I prefer the idea of the house being the link. But there is no reason we couldn't mix and match, we could have different generations of the same family in the house at the beginning and the end but unconnected families in between. Or are my leanings towards symmetry getting the better of me?

Besides the war and bombings were there any other big events you particularly wanted to cover? Since this is taking shape so firmly we should give some tohught to what we each want to cover. Did you want to place any restrictions on who the letter writers should be?

Again, too pressed for time to say as much as I'd like. Soon though.

N


Rusty penny

Post 19

nadia

Hey there, sorry to be so absent. Much medication upheaval. Are you and yours doing OK? How is the missus' job going now?

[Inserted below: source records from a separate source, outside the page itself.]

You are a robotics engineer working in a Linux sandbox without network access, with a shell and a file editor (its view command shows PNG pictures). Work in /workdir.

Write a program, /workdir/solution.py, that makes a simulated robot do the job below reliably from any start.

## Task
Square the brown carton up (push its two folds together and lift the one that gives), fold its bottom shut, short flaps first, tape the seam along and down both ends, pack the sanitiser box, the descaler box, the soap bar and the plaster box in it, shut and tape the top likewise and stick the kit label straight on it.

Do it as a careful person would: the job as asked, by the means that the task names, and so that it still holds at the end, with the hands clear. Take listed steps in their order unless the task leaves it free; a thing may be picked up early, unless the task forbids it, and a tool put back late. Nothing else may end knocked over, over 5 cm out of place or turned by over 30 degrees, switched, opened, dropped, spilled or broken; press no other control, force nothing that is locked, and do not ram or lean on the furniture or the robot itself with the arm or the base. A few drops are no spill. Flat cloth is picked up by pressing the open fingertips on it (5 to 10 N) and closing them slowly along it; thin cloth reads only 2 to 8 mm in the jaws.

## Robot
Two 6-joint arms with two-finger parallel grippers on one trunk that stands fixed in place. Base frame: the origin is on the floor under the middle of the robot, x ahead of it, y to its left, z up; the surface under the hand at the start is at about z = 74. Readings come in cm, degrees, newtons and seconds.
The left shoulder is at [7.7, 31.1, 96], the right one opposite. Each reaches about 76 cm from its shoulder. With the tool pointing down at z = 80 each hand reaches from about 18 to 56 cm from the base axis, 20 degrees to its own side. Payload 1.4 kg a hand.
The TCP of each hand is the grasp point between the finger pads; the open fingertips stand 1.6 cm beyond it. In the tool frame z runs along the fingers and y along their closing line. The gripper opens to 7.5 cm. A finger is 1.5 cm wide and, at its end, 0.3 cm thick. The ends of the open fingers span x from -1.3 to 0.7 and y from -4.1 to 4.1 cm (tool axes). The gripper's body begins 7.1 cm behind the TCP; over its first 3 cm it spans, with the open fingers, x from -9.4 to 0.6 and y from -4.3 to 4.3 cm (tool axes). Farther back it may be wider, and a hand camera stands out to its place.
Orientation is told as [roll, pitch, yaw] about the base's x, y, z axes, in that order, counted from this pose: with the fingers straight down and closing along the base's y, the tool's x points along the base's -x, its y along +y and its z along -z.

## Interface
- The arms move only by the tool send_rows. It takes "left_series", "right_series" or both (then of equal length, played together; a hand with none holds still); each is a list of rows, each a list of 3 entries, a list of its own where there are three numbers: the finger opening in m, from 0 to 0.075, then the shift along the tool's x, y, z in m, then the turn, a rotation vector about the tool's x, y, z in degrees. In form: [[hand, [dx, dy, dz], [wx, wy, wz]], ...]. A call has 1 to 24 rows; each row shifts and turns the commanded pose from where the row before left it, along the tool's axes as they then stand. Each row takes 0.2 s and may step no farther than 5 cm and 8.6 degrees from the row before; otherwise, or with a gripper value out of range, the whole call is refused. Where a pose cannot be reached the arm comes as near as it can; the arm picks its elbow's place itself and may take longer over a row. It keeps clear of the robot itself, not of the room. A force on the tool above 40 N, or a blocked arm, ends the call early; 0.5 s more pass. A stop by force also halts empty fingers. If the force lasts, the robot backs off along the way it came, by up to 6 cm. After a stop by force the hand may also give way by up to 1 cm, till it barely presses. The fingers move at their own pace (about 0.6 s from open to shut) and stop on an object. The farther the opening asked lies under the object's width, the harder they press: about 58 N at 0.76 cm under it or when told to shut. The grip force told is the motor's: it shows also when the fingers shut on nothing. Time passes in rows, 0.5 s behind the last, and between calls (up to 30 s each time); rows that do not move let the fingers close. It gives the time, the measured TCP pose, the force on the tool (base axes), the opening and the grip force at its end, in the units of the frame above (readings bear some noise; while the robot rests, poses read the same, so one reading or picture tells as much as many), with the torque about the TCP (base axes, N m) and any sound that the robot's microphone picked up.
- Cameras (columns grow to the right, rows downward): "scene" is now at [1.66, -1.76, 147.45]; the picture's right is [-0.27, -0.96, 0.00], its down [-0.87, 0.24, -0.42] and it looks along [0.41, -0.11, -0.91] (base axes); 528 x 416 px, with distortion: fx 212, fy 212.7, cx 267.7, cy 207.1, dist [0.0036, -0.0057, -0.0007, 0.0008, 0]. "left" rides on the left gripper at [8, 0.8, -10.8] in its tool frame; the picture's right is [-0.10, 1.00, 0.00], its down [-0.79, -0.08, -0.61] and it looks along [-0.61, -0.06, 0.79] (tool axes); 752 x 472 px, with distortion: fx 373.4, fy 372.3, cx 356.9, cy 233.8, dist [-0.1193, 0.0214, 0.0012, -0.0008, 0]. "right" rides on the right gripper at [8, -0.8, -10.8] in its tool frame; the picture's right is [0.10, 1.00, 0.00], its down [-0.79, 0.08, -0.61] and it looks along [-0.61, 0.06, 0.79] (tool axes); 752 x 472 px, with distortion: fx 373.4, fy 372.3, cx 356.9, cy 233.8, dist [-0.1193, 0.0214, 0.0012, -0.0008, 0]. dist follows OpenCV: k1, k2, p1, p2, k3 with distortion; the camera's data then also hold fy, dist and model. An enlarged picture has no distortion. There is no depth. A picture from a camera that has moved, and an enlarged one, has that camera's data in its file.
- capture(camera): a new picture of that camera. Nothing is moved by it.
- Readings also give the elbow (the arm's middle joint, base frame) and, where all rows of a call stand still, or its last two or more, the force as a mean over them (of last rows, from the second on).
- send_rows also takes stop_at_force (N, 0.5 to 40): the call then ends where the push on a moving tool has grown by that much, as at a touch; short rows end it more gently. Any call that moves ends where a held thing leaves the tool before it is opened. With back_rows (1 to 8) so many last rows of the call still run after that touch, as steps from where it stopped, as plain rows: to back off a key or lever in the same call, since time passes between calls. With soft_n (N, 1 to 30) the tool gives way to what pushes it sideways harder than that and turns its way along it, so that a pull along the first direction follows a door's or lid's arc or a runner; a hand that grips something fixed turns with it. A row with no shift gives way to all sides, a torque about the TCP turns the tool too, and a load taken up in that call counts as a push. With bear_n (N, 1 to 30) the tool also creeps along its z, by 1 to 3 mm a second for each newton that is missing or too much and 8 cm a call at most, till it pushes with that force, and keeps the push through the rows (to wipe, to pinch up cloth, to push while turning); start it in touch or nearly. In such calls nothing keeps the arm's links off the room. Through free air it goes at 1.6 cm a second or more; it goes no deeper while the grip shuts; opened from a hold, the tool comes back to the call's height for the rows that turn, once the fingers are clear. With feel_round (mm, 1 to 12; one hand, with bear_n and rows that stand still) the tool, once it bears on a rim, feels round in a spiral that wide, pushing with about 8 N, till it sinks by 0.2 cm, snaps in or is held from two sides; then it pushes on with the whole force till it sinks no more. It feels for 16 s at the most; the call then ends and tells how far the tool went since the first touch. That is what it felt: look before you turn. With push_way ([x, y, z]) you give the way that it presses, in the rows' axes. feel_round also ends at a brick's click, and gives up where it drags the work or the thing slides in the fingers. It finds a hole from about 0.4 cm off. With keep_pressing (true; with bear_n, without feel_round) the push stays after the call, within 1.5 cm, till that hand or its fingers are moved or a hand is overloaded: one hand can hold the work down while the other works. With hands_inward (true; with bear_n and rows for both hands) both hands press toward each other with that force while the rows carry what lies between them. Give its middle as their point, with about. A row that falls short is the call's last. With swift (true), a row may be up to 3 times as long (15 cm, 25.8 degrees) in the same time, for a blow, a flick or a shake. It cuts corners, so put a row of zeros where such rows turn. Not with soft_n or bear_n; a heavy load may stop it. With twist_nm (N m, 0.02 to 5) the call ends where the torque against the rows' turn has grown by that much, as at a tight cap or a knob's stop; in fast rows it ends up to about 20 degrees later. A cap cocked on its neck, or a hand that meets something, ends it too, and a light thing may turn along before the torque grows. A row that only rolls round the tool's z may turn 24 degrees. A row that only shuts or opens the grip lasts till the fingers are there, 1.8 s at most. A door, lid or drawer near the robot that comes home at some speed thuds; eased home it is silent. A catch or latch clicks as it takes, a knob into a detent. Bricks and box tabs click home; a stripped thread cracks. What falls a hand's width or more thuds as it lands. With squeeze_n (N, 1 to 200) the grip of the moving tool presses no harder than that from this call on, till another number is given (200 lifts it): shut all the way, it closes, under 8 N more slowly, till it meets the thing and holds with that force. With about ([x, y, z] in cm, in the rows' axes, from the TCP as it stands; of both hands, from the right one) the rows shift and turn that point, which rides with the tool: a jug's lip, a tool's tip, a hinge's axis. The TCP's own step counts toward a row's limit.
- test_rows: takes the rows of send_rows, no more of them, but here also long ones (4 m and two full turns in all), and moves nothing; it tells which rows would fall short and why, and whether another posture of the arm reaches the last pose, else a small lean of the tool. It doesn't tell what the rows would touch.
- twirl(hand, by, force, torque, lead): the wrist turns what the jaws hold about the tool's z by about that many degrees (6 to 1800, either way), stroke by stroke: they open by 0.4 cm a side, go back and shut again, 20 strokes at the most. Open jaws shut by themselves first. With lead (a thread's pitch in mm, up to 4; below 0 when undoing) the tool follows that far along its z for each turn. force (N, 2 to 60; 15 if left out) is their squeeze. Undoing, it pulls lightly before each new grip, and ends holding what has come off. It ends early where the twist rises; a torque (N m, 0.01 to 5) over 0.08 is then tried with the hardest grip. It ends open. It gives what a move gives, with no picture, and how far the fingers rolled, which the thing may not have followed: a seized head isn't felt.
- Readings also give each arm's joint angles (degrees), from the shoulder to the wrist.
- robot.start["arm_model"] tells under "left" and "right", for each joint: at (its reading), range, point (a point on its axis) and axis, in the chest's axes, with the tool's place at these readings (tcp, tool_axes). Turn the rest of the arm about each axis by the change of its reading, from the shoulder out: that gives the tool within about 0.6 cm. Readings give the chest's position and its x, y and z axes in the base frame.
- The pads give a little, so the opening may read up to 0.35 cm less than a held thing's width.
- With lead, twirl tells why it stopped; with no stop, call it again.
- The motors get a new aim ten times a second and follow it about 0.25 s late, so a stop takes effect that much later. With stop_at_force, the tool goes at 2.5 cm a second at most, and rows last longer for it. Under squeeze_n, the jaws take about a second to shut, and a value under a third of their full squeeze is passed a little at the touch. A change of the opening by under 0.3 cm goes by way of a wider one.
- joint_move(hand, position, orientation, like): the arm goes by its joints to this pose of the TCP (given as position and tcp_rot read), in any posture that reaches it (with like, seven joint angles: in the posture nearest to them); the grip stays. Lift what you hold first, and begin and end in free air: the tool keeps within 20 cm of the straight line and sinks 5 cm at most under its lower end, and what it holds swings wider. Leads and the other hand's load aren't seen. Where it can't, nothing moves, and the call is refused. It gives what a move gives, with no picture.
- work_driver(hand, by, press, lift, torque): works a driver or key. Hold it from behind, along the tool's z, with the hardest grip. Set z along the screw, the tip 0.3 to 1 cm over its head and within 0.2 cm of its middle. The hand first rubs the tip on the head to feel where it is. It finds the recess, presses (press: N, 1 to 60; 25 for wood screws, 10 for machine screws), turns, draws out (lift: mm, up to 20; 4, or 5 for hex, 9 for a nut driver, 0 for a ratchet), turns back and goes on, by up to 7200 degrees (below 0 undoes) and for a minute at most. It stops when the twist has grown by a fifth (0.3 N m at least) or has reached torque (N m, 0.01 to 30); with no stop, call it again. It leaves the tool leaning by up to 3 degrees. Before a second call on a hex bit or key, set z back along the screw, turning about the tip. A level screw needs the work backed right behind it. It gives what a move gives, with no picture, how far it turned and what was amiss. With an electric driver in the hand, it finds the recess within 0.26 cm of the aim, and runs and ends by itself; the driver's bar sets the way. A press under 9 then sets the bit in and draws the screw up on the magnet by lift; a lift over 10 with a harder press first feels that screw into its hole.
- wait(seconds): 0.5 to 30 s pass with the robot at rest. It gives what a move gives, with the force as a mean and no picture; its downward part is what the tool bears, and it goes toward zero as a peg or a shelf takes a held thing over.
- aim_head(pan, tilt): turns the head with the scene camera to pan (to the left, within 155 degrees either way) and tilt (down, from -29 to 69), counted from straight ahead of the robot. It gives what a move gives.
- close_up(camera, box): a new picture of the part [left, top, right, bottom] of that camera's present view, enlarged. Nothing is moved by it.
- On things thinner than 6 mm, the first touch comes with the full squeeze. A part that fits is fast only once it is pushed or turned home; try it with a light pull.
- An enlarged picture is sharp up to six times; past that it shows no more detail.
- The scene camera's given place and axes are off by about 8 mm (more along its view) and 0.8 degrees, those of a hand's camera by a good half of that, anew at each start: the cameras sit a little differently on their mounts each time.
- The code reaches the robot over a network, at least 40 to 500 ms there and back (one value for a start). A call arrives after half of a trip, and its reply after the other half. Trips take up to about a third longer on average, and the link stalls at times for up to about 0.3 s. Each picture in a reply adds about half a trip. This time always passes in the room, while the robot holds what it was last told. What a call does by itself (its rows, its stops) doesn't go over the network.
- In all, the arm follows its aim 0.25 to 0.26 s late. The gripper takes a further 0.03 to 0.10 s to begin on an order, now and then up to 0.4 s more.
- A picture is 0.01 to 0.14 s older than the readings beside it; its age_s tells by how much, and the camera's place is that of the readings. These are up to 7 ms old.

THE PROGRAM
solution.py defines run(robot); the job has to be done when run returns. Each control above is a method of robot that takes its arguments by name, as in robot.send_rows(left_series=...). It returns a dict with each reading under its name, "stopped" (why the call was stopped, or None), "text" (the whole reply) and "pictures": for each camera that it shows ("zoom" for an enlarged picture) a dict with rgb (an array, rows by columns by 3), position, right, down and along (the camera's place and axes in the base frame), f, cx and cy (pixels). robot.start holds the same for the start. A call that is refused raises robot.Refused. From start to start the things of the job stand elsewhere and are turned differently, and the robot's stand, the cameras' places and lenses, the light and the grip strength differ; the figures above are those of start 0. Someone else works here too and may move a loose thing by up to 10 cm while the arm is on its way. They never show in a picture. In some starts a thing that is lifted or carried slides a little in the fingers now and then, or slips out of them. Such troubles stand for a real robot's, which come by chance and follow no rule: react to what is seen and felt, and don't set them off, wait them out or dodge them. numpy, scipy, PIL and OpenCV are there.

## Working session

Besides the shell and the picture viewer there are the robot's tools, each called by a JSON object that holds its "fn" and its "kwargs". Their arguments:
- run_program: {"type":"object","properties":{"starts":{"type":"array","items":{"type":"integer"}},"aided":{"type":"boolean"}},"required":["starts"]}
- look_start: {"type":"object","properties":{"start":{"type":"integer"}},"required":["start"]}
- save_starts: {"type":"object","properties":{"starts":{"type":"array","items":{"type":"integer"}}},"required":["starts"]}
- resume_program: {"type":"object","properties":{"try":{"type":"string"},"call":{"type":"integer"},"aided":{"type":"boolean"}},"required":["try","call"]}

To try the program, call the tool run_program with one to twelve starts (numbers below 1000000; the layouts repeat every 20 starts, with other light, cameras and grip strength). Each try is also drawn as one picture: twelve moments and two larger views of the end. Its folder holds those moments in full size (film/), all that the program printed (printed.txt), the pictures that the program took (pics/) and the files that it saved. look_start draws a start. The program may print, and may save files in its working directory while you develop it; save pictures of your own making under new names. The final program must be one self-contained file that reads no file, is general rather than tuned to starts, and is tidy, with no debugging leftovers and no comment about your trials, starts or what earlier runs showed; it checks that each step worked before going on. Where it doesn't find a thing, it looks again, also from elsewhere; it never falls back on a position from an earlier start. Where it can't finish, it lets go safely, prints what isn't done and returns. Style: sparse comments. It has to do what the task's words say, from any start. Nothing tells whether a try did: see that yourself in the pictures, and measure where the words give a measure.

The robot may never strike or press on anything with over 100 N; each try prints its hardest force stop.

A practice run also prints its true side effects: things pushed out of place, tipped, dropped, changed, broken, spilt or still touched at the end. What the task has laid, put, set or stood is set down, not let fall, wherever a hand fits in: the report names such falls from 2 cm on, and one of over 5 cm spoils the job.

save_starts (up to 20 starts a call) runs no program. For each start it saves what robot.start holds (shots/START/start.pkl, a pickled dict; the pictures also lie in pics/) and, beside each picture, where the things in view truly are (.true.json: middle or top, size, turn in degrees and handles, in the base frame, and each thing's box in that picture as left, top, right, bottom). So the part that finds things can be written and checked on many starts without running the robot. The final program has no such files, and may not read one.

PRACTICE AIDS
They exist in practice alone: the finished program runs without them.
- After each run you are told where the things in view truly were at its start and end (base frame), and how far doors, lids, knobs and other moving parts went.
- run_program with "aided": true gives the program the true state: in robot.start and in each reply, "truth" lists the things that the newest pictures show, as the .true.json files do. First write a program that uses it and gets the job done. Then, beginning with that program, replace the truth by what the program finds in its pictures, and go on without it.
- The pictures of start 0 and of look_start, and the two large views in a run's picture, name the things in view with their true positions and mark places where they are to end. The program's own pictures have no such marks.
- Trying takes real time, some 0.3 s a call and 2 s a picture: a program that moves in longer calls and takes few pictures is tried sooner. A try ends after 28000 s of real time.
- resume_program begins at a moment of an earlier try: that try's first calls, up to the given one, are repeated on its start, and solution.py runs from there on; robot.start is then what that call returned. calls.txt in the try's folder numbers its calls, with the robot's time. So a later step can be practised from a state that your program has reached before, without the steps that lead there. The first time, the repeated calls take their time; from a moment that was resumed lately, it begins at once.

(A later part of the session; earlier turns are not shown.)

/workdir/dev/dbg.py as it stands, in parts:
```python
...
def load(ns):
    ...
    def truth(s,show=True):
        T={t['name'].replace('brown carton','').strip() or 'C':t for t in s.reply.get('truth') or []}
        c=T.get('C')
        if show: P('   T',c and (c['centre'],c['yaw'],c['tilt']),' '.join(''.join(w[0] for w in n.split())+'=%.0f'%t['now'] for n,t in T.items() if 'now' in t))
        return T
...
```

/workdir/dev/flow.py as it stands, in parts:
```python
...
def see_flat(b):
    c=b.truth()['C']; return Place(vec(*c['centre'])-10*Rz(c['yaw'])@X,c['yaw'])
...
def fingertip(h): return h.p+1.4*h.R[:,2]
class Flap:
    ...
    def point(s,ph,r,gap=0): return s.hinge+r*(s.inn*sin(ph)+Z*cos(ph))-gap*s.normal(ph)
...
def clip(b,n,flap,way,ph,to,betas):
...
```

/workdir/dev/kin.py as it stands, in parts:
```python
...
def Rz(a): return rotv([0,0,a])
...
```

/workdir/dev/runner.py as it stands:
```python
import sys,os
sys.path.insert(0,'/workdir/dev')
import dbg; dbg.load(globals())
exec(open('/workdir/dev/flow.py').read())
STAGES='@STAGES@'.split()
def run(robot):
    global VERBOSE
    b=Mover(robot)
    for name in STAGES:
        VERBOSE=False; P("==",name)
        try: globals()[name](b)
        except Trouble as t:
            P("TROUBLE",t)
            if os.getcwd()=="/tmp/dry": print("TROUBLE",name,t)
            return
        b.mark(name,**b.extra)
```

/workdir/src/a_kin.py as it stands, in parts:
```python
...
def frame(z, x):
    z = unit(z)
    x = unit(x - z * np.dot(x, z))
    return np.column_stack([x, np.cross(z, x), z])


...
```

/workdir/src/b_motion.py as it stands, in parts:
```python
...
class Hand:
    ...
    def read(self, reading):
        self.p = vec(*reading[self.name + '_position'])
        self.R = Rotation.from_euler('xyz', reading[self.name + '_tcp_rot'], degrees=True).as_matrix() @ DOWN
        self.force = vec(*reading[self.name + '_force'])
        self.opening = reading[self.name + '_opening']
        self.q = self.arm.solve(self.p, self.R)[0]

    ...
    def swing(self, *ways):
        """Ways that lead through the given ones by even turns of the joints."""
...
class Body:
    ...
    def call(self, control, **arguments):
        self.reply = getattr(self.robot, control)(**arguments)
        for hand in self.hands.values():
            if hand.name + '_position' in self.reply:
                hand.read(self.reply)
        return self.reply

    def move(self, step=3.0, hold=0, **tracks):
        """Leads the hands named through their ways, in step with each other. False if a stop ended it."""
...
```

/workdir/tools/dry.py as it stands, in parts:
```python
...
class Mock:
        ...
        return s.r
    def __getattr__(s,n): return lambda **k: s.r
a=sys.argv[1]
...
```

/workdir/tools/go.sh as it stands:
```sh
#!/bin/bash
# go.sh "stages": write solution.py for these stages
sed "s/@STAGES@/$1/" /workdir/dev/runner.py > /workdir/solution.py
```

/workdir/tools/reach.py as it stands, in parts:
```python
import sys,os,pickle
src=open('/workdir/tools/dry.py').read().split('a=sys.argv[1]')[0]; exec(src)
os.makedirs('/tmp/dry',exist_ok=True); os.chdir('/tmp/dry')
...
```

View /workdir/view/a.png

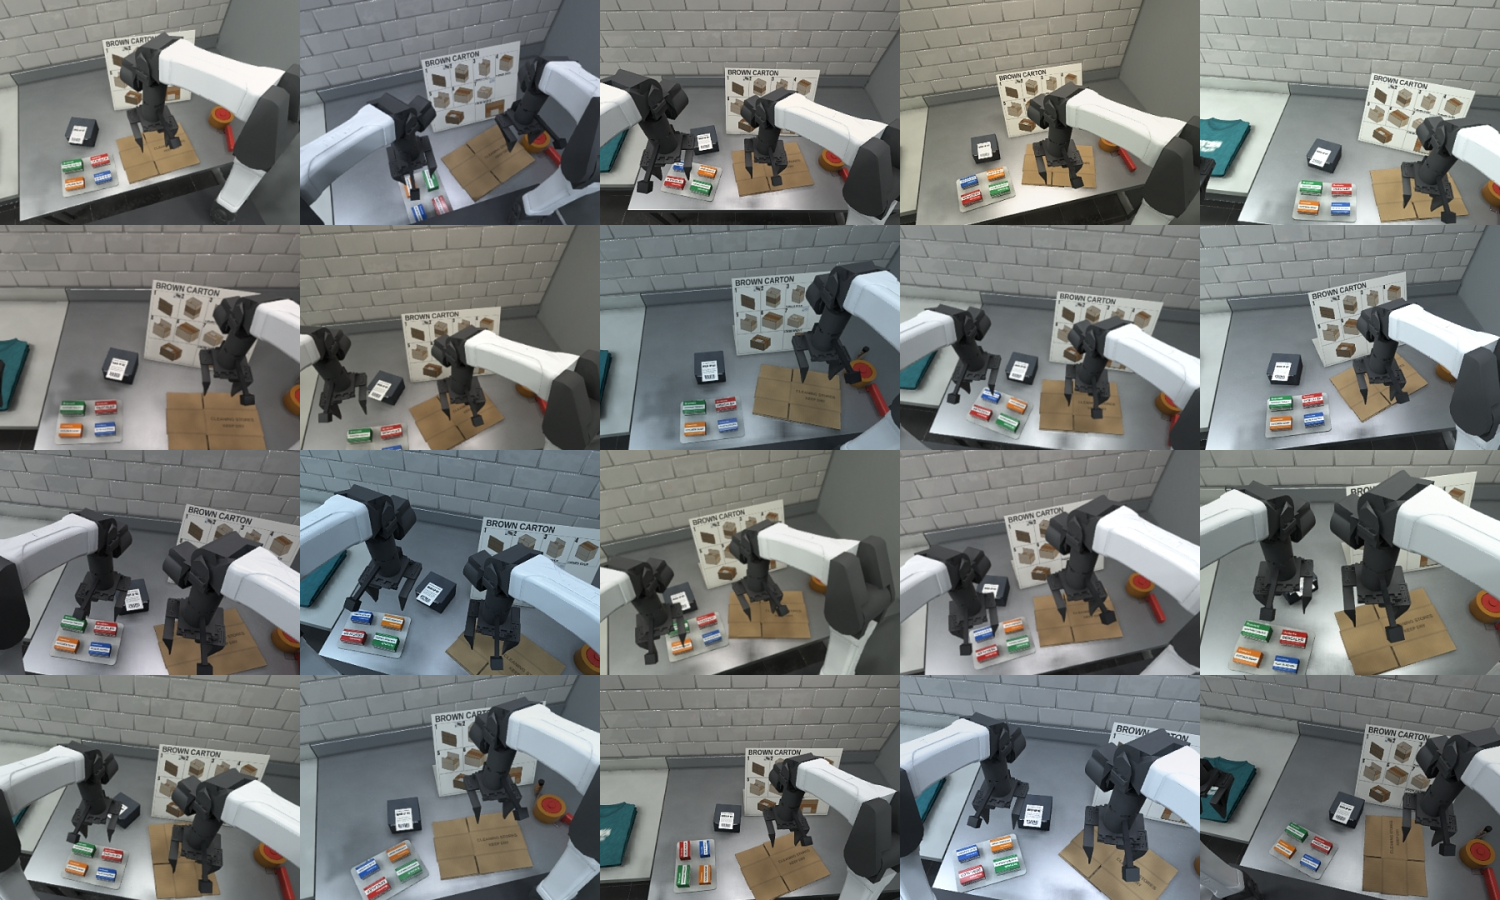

Thinking about it, I've got it backward. Who the letter writers are might more naturally come from the subject being covered in that letter or sequence of letters. That brings us back to what to cover and where to leave gaps. How firm does the time line need to be before we start writing? Would you rather have it nailed down before we start or leave it flexible and see where the writing takes us? The latter option gives us more room to bounce off of each other. Perhaps since we have an agreed starting point with the war we could write that then decide what to cover next and so on, then fill in any blanks that need covering to string it all together at the end. What think you?


Rusty penny

Post 20

Pinniped


We're good, and I'm without excuses. Our own med-issues are minor with Scrof now clear for coming up two years, though I admit I sometimes lack her faith, and fret about what she's holding in check.

Yes, you're right. We're approaching this backwards. We should just write a letter each, then see what we can build round them. The war might work, but whatever comes into our heads will be just as good really, from whenever in the century.

I'll post when something condenses and show you where I've put it.